October 8 Prompt - Away Mission

image

My first attempt to use the animation tools in Clip Studio Paint, and I'm happy with how this one turned out. Especially seeing as I scrapped my original attempt and started over when I was almost done with Pike.

[–] [email protected] 2 points 1 month ago (19 children)

October 7 Prompt - Academy Era

Did you know that Kirk and Tilly are canonically the same age, and thus probably attended Starfleet Academy at the same time? You do now! I also decided to give them the cadet uniform we see in a couple TOS episodes, including "Shore Leave", and I'm not sure how well that translates.

Time went a little long on this one so I technically missed the mark on finishing it, which makes the fact that I don't think I like it all that much doubly unfortunate. In my head I had in mind a sort of children's storybook style, but the execution leaves something to be desired.
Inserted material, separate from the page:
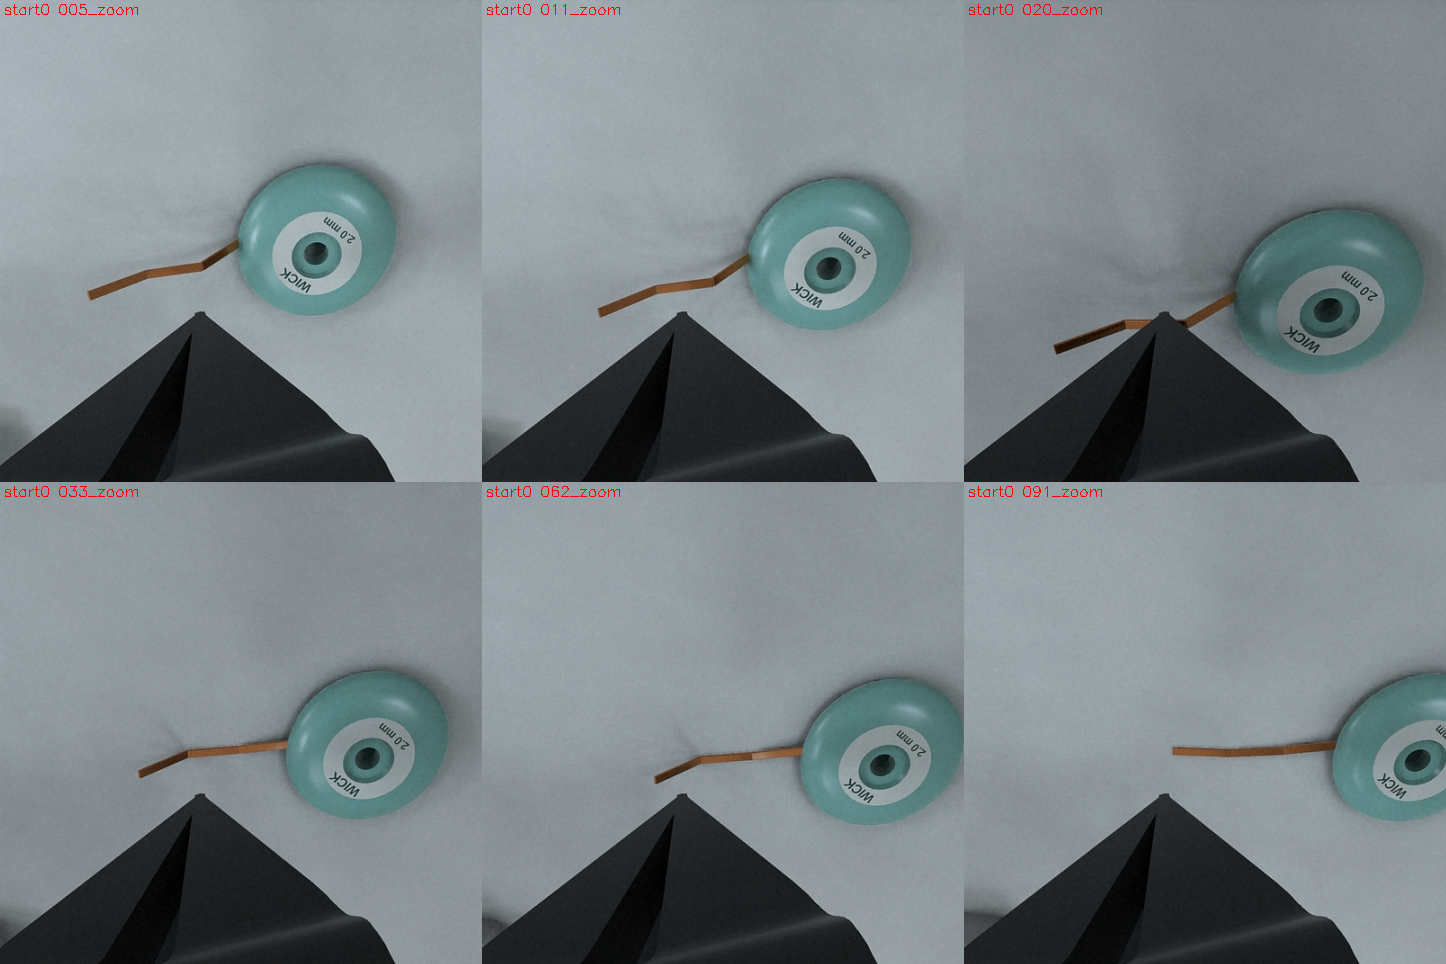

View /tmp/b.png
Oh well!

[–] [email protected] 1 points 1 month ago

No, I haven’t taken the time to build a list of all the Canon Connections posts. I appreciate the suggestion.

[–] [email protected] 2 points 1 month ago (20 children)

October 6 Prompt - Mirrorverse

We know from DS9 that Spock becomes the emperor of the Terran Empire at some point (leading to the downfall of the Empire, because it's too week to defend itself from the Klingon-Cardassian Alliance), but outside of the comics, we don't actually see Emperor Spock at any point, and I haven't read those comics.

Anyways! I wasn't really feeling this prompt, so I left it until the last minute, and that's why it's just black line-art on white. Or, was I making a colouring book page? You decide!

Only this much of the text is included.